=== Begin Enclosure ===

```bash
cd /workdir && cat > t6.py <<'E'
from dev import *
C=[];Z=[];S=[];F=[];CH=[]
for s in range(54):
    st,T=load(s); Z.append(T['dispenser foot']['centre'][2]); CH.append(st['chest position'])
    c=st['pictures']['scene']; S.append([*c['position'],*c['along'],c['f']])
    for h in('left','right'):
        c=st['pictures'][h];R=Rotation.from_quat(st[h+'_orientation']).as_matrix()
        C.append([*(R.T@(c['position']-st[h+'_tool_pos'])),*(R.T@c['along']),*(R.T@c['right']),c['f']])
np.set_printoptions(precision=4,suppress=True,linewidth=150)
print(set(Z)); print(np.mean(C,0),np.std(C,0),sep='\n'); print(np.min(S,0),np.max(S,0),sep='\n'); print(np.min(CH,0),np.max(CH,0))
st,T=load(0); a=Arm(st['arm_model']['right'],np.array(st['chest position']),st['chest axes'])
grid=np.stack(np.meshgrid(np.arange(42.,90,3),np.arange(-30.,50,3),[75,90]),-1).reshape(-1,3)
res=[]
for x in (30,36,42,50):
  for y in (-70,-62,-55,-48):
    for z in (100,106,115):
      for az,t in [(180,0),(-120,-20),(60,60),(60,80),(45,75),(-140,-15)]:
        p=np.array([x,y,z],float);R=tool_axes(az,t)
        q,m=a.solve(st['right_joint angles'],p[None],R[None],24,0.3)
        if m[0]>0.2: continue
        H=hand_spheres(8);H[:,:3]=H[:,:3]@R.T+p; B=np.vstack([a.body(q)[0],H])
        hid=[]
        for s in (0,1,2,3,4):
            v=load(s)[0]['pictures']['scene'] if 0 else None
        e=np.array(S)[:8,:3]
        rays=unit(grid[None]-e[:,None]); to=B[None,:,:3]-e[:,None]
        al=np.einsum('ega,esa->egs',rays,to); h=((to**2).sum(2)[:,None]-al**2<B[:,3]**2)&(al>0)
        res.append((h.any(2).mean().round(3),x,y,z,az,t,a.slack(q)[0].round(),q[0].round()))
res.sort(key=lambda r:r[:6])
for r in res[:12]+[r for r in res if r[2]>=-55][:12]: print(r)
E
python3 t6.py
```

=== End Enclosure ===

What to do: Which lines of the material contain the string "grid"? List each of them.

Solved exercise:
grid=np.stack(np.meshgrid(np.arange(42.,90,3),np.arange(-30.,50,3),[75,90]),-1).reshape(-1,3)
        rays=unit(grid[None]-e[:,None]); to=B[None,:,:3]-e[:,None]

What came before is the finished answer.